Conquistata nei primissimi giorni dell’Operazione speciale, a Kherson sono stati rapidi i preparativi per entrare a far parte della Federazione Russa. Ora formalizzati da un referendum. La madrepatria è pronta a (ri)accoglierla, ma non può ignorare una certa resistenza. Kherson non è la Crimea. E intanto l’Ucraina avanza.
“Moja istorija”, “la mia storia”. È il titolo della prima lezione che ha accolto il ritorno a scuola degli studenti dell’oblast’ di Kherson, occupata dai russi fin dai primi giorni dell’“Operazione militare speciale”. Dal 1° settembre la storia di Aleksandr Nevskij e Pietro il Grande è diventata anche la loro storia. Una storia “tornata” (implicita quindi una qualche precedente “presenza”) sulle coste del Mar Nero con la Novorossija di Caterina II e del principe Potëmkin. Una storia che concepisce i “piccoli russi” parte di una “nazione trina” insieme a russi e bielorussi[1].
Il rientro a scuola, da sempre ritorno alla routine, alla normalità, traghetta simbolicamente gli studenti di Kherson in quella che si vorrebbe essere la loro nuova “normalità” (se di questo in un Paese dove la guerra non accenna ad arrestarsi si può parlare). Una nuova normalità fatta di insegne e cartelli in russo, bandiere russe sugli edifici amministrativi, nuovi monumenti eretti ad antichi eroi (sovietici), nuove celebrazioni, festività e parate, come quella tenutasi il 13 marzo per la liberazione di Kherson dai nazisti e quella del 9 maggio – entrambe dal valore quanto mai simbolico nel contesto attuale. Non solo nuovi manuali sui banchi di scuola, ma simboli, concreti e visibili, per plasmare le giovani menti. Ma anche capaci di sfiorare note profonde nella memoria dei più adulti, ricordi di un’infanzia o di una giovinezza che il passare del tempo rende sempre più dolce. Soprattutto quando il presente appare così oscuro.

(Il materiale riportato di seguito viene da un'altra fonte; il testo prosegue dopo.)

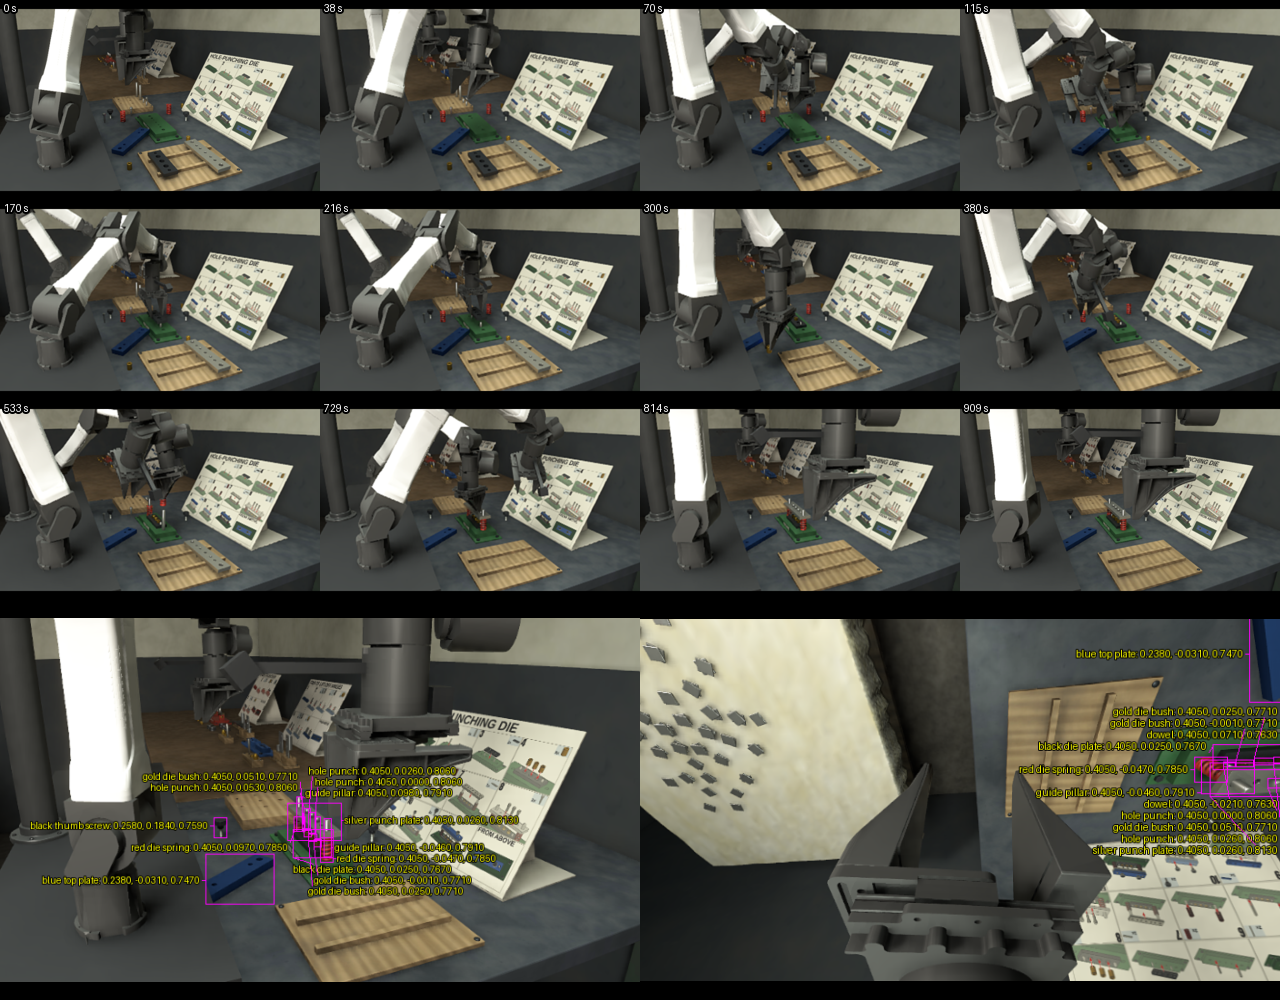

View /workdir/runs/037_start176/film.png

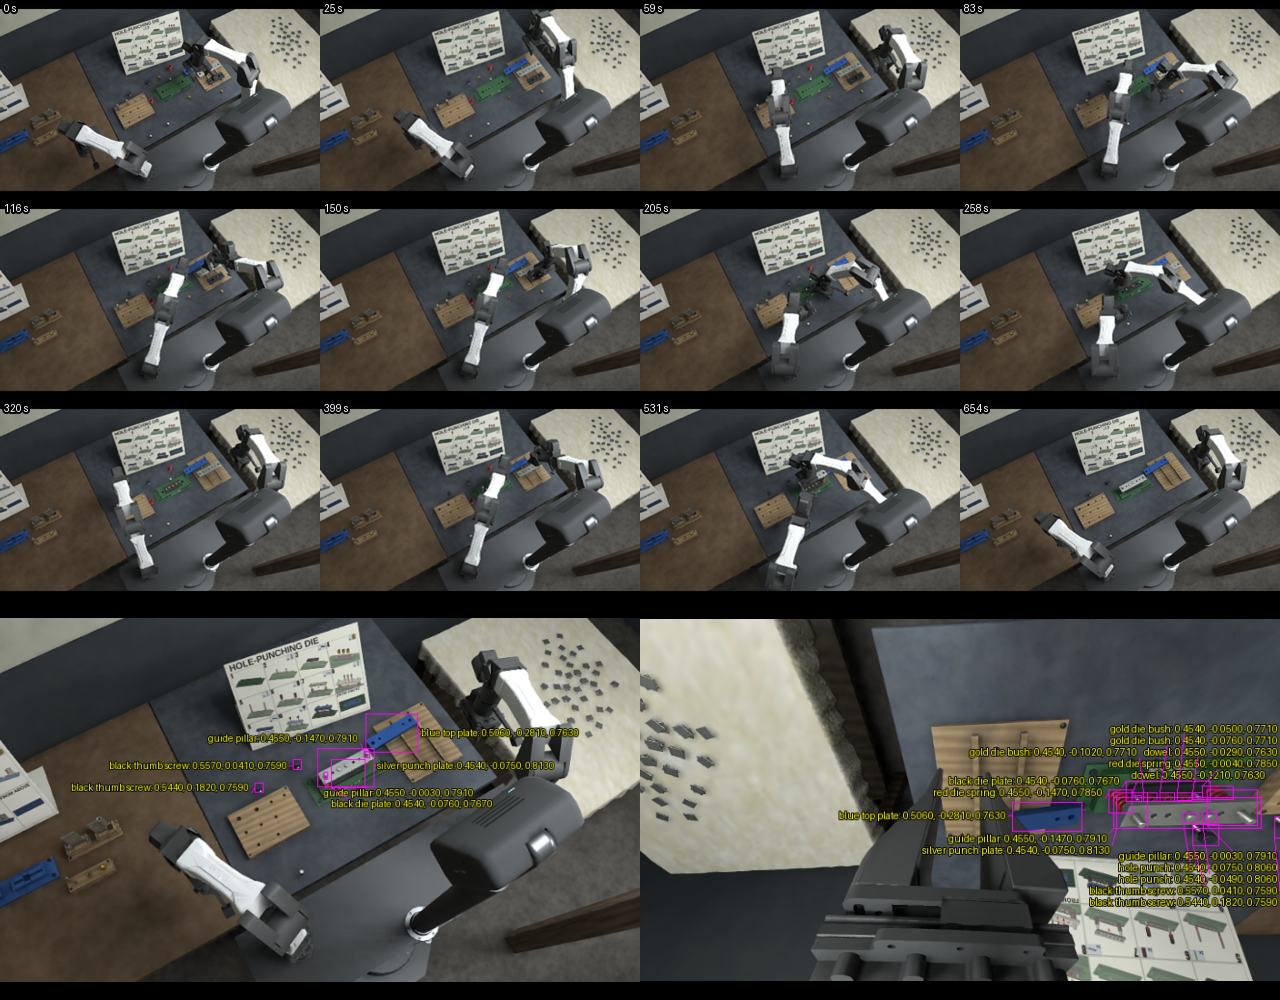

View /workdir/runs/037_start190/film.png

Il tutto, naturalmente, in russo, che, nonostante le recenti politiche linguistiche ucraine e il naturale rifiuto di utilizzarlo di una parte della popolazione come reazione all’invasione, rimane ancora così famigliare nell’inconscio di molti. Rendendo inevitabilmente più immediata ed efficace la comunicazione del messaggio che si vuole veicolare. Tanto più se ai tradizionali metodi di “conquista culturale” – storia, lingua e religione – ben assodati ormai nell’esperienza imperiale russa (ma testati più di recente anche da Kiev), si aggiunge il controllo dei moderni mezzi di comunicazione, potendo così mettere (quasi) fuori gioco ogni narrazione altra. Così, già dallo scorso maggio i server dell’oblast’ di Kherson sono stati agganciati all’infrastruttura di telecomunicazione russa, i cittadini hanno dovuto dotarsi di SIM russe, mentre la televisione ucraina è stata oscurata e sostituita da quella russa.
E per convincere anche i meno sensibili al fascino culturale russo è stato rapidamente predisposto un sistema di welfare di base che starebbe già erogando stipendi ai dipendenti statali (collaborazionisti) e pensioni, rigorosamente in rubli. Nell’intento di inserire la regione di Kherson nel sistema economico e sociale della Federazione. Fugando sin da subito ogni dubbio: la presenza russa in quei territori che la retorica di Kiev è attenta a definire sempre “temporaneamente occupati” vuole essere tutt’altro che passeggera. Troppo importanti per la Russia, simbolicamente e strategicamente, le terre di Kherson.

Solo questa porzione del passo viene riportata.